La terre de Dignac étant composée de quartz, de mica et de feldspath , provient évidemment d’une roche primitive , appelée vulgairement granite à trois substances. Il est donc probable que, dans les environs de Dignac, il existe une montagne granitique.. Si Ton considère que Limoges est le seul pays de France qui possède les substances propres à la fabrication de la porcelaine; qu’il en fournit à Sèvres et aux fabriques étrangères, notamment à Andennes, près Namur, on sentira l'importance de la découverte du sieur Mouchard. Il est facile de prévoir que sous peu nous verrons , une nouvelle branche d’industrie s'établir dans le département de la Charente, et que des fabriques de porcelaine s’élèveront à Dignac et à Angoulême.
La Société d’Agriculture doit se féliciter d’avoir la première donné des encouragements au sieur Mouchard pour faire cette découverte ; mais je dois déclarer que c’est principalement à M. le Préfet quelle est due.
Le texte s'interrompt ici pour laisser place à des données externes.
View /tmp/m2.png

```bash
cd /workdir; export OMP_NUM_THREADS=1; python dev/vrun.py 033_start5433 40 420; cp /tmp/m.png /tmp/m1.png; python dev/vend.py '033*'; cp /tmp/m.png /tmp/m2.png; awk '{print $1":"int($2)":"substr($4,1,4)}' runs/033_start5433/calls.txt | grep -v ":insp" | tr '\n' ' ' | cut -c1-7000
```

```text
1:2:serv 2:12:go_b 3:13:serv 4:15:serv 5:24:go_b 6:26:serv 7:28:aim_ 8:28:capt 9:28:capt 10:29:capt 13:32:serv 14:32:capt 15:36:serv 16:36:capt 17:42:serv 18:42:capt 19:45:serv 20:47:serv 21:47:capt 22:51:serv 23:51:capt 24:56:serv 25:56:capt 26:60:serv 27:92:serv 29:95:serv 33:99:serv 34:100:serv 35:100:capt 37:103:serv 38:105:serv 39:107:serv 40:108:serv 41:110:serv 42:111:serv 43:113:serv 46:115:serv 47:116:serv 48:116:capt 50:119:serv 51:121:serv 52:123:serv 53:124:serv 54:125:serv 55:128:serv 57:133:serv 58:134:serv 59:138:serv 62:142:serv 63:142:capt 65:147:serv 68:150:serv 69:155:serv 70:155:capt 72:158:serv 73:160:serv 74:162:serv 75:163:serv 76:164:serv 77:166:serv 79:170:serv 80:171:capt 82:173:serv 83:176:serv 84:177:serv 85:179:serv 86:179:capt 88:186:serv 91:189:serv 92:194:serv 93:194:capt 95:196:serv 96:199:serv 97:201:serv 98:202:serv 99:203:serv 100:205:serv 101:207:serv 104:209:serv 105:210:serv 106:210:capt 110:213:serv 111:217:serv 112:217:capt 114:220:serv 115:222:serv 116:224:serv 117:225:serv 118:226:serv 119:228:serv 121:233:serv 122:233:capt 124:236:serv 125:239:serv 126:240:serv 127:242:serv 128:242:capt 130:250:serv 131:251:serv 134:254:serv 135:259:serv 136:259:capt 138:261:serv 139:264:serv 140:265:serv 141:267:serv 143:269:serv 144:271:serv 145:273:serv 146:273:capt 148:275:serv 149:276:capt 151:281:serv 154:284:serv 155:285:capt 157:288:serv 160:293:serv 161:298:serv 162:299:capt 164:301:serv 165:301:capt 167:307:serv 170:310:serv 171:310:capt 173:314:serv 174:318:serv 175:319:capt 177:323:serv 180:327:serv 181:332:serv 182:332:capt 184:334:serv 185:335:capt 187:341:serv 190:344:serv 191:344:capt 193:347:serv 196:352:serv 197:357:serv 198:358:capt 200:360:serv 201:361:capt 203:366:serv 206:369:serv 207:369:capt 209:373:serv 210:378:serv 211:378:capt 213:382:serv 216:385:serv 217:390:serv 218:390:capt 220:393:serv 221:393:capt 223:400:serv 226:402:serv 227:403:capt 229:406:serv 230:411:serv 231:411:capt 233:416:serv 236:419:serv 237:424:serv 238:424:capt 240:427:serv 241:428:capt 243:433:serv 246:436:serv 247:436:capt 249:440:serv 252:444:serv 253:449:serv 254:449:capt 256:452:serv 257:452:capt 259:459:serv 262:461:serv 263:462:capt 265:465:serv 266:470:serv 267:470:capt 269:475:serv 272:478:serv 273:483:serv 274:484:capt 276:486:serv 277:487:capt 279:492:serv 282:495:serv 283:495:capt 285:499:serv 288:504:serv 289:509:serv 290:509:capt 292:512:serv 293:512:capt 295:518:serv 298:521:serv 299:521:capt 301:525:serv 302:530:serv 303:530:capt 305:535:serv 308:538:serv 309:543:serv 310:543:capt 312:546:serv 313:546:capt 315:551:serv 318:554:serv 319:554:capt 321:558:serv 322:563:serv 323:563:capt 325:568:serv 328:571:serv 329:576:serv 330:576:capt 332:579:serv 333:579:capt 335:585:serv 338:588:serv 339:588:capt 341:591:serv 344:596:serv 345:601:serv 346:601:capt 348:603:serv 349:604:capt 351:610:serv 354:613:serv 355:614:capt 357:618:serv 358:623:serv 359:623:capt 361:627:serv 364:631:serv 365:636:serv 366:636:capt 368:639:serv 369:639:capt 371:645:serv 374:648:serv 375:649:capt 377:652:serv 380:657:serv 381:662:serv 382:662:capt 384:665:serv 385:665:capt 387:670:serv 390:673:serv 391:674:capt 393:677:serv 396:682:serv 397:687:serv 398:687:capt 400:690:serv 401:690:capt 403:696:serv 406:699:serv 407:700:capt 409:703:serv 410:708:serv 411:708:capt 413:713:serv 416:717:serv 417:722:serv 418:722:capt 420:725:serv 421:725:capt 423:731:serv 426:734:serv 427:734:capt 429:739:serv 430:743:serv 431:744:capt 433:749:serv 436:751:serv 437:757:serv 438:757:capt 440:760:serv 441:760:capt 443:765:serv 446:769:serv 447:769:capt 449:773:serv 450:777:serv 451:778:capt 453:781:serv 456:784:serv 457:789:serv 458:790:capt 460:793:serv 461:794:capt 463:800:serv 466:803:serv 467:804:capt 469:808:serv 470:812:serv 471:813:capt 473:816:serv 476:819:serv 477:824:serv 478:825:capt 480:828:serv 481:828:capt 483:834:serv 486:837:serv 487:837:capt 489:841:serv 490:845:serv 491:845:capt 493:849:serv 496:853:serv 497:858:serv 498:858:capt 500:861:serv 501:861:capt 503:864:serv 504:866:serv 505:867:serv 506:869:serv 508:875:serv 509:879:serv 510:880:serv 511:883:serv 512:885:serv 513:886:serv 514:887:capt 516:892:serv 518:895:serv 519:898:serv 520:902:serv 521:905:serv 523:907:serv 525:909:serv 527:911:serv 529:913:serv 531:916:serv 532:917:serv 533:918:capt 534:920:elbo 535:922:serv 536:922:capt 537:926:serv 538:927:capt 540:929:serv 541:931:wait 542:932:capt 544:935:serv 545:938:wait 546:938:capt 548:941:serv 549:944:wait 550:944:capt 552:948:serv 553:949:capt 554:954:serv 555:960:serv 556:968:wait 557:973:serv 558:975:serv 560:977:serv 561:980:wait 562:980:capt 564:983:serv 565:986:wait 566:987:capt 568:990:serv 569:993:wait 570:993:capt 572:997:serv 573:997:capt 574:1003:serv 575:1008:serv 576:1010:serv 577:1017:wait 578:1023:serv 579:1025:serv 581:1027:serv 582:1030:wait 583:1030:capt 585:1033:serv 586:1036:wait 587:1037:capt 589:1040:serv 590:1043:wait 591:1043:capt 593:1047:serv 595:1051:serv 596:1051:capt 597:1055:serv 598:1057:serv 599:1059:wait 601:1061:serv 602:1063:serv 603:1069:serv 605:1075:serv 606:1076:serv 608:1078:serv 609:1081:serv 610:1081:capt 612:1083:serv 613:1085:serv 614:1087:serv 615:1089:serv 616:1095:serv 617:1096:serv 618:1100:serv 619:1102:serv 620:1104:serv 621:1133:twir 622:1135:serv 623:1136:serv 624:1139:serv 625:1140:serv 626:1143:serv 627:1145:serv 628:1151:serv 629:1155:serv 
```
C’est à son zèle, à ses démarches, à son énergie, et aux encouragements qu’il a donnés au fabricant, que nous devons de connaître cette précieuse mine, qui, sans lui, serait restée cachée. Ruelle, le 17 août 1821.

JURE, Membre de la Société d'Agriculture

P.-S. Depuis que ce rapport est écrit, le sieur Mouchard a fabriqué de nouveaux vases, qui ont été présentés à la Société. Ces vases ont une cassure très-blanche, mais le grain n’est pas aussi fin, et la porcelaine a peu de translucidité. Le sieur Mouchard va tâcher de perfectionner ses essais.

RAPPORT

Sur les Vases de Porcelaine confectionnés par le sieur Mouchard.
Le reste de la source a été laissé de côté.